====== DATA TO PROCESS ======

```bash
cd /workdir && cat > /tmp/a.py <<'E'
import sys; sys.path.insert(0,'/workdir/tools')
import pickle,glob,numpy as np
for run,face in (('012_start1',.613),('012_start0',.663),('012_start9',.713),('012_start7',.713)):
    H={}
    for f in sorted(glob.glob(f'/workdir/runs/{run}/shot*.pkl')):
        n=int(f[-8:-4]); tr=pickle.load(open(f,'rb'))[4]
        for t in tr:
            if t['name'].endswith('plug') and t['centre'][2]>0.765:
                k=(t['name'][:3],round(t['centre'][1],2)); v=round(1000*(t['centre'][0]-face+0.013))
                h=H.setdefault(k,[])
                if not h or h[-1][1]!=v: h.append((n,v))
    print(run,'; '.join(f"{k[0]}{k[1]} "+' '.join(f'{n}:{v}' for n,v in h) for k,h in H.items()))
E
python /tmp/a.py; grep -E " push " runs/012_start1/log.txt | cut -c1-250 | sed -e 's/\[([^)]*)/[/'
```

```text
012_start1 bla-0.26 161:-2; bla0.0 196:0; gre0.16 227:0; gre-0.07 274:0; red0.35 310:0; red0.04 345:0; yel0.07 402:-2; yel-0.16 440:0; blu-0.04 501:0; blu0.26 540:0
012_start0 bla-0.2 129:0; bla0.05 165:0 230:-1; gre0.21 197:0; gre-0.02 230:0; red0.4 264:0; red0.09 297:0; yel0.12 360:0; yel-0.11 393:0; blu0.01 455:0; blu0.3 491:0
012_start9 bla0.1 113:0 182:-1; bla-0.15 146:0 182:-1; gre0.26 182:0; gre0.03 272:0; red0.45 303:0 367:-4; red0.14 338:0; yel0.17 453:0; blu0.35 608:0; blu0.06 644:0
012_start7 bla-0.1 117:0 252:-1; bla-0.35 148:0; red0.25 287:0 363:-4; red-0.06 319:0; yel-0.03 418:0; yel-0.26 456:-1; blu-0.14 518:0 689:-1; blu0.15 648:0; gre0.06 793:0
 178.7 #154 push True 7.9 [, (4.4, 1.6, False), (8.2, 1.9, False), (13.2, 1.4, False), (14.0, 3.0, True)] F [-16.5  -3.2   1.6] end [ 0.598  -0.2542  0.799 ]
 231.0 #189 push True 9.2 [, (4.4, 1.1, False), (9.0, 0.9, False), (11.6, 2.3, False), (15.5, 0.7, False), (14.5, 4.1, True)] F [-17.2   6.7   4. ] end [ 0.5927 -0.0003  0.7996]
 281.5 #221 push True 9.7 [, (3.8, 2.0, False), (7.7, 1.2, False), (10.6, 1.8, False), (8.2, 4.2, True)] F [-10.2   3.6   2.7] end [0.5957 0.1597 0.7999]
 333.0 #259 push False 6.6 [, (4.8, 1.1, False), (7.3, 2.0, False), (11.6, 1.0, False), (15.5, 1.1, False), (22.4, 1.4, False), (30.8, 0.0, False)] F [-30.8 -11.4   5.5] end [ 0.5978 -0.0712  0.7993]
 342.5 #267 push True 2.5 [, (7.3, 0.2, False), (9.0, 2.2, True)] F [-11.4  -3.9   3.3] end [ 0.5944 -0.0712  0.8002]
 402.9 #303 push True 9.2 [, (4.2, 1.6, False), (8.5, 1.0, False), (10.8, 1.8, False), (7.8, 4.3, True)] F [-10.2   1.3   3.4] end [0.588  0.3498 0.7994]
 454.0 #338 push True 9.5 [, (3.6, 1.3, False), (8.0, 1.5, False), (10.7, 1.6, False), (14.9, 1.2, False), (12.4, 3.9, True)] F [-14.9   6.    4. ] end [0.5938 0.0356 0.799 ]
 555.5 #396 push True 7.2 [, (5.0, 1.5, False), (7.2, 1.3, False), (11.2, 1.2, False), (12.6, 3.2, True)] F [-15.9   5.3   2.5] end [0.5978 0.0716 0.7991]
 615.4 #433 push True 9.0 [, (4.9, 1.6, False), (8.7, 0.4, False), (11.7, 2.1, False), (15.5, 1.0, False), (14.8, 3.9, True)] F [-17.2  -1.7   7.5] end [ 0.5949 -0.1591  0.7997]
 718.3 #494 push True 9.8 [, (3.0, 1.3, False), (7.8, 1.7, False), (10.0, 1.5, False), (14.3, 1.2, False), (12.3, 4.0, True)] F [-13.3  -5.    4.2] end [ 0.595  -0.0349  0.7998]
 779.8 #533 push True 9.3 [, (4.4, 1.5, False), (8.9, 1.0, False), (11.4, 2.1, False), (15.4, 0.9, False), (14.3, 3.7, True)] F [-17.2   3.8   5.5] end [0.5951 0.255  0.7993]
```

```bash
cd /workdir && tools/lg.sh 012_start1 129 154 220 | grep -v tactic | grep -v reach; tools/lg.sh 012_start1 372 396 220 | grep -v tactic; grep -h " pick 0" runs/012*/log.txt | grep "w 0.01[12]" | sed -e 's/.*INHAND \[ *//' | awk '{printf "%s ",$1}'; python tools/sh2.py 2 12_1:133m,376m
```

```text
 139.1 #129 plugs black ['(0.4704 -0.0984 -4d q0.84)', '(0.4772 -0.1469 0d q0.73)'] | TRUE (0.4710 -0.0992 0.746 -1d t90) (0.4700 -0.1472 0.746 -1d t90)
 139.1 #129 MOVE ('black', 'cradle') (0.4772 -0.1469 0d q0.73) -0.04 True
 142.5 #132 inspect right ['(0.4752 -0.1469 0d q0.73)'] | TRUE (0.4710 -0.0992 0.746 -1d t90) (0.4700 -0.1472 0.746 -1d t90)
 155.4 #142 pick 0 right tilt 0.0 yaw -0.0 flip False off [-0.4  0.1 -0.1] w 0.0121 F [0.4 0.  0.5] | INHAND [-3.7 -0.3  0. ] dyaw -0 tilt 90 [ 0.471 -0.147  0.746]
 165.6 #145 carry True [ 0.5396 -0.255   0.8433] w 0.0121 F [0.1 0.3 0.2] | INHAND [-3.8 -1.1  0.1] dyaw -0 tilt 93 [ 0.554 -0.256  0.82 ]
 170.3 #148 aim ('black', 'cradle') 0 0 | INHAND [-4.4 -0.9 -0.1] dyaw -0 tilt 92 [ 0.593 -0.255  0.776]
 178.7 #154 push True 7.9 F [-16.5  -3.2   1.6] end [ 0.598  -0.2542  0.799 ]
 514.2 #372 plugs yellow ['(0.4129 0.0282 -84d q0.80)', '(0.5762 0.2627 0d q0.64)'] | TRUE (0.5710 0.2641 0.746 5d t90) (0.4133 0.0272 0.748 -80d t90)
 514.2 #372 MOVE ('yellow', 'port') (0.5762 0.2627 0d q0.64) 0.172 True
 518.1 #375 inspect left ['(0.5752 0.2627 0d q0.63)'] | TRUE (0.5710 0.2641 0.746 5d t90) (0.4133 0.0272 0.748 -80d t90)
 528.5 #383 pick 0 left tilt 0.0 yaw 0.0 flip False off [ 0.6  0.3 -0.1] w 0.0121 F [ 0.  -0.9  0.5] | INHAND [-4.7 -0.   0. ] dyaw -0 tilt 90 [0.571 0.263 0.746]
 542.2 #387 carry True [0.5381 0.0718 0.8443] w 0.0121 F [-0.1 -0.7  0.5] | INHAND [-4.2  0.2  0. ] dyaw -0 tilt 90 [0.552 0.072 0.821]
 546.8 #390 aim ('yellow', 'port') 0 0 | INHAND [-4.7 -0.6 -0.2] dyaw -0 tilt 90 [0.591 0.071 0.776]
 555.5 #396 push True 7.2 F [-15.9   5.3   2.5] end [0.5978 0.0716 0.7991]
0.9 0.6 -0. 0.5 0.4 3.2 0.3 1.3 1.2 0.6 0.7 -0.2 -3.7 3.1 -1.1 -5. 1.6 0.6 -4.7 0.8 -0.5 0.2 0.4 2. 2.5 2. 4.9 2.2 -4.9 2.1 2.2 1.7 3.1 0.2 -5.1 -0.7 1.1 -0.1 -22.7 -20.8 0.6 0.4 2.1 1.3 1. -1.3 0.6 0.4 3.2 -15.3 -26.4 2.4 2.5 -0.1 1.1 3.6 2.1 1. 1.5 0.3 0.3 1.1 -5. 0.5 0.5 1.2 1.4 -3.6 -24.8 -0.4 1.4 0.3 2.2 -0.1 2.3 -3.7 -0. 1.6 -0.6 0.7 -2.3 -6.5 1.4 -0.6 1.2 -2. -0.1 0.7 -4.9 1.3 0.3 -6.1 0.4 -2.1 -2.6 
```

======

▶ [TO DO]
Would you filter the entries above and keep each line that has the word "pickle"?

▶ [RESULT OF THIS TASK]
import pickle,glob,numpy as np
        n=int(f[-8:-4]); tr=pickle.load(open(f,'rb'))[4]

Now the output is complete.